In der Ausführungsphase bietet der Asphaltrechner eine systematische Verwaltungsfunktion von Angeboten, Kostenvoranschlägen und Projekten und ermöglicht dem Kunden eine transparente Übersicht über die zentralen Leistungsdimensionen. In der Abschlussphase kann der Kunde die Termin- und Preisgarantien schnell prüfen und Feedback zu Verlauf und Abschluss des Projektes geben. Insgesamt bietet das digitale Angebot damit einen differenzierenden Kundennutzen entlang des gesamten Bauprojektprozesses und ermöglichet die Initiierung eines fortlaufenden Kontakts über das Kundenfeedback.

Welche Voraussetzungen müssen geschaffen werden?

Damit Bauunternehmen Kundenbeziehungen langfristig gestalten und Kunden binden müssen Voraussetzungen geschaffen werden, welche die Unternehmensstrategie, -organisation und –kultur betreffen.
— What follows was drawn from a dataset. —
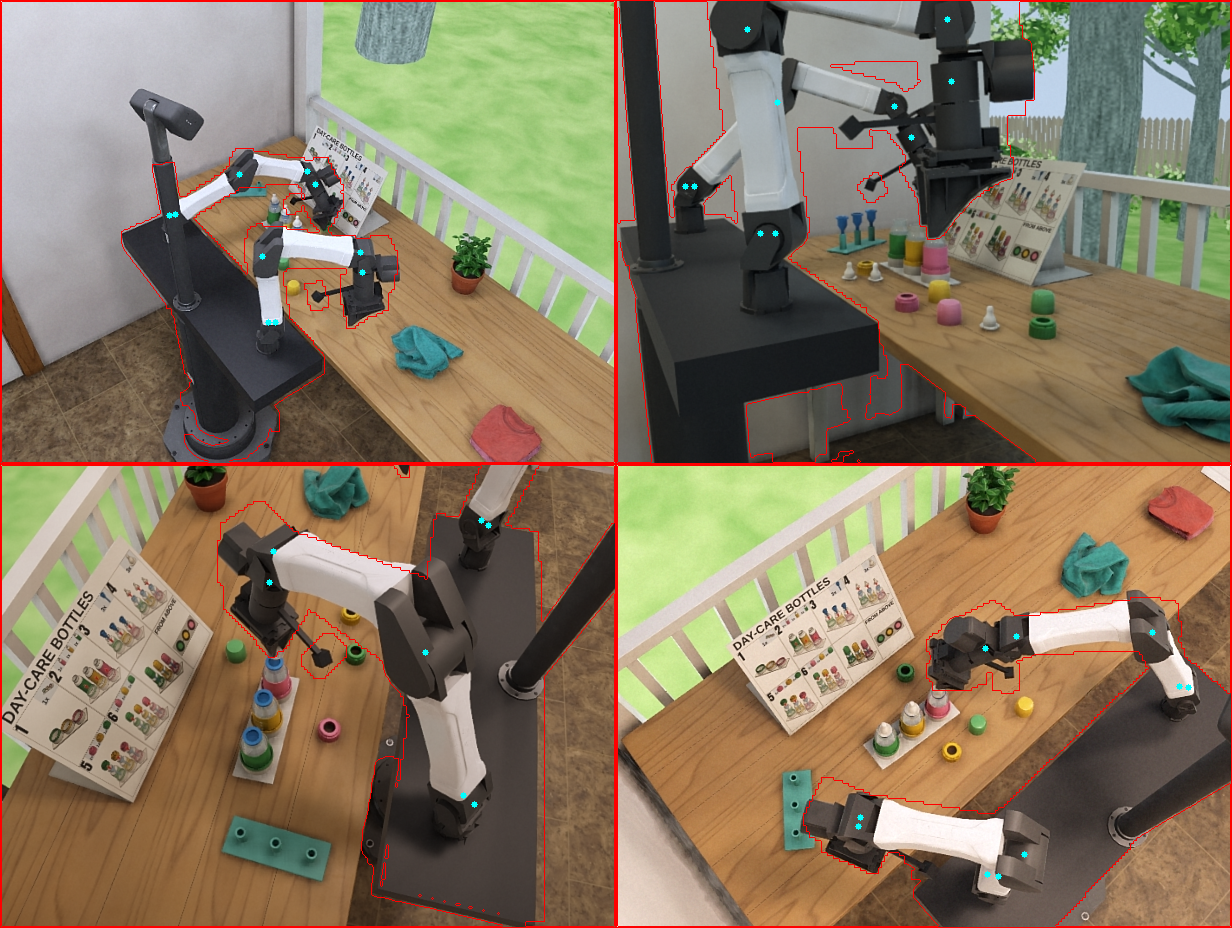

Hinsichtlich der strategischen Voraussetzungen ist der Fokus auf die Konsistenz von Ausrichtung und Einsatz der Kundenbeziehungsinstrumente durch die Unternehmensleitung sicherzustellen. Das bedeutet auch die Bereitstellung entsprechender Ressourcen finanzieller und personeller Art sowie die Zuweisung von Verantwortlichkeiten. Hierbei sind strukturelle Voraussetzungen zu schaffen, die auf eine Vernetzung von Kommunikationsinstrumenten zielen und digitale Plattformen schaffen, die von unterschiedlichen Beteiligten im Unternehmen und Kunden genutzt und gepflegt werden. Dies erfordert eine Überwindung des Silodenkens von unterschiedlichen Funktionen und Abteilungen. In kultureller Hinsicht muss die Kundenorientierung zentral in den Unternehmenswerten und der Identität der Unternehmensmarke glaubwürdig verankert werden.

Die aktive und kontinuierliche Kommunikationsleistung ist in allen Bauprojektphasen durch das Bauunternehmen zu gewährleisten und zu pflegen. Die sorgfältige Pflege von Kundenbeziehungen durch herausragende und differenzierende Kommunikation erfordert einen Perspektivwechsel aller beteiligten betrieblichen und technischen Funktionen im Bauunternehmen – Unternehmensführung, Projektleiter, Polier, Kundenmanager müssen Ihre Tätigkeit und Ihre Handlungen am Kundenbedürfnis orientieren. Kundenbeziehungsmanagement ist damit mehr als nur eine marktorientierte Unternehmenssteuerung, sondern eine ganzheitliche Aufgabe, die zentral durch die Unternehmensführung initiiert und fortlaufend gestaltet und moderiert wird.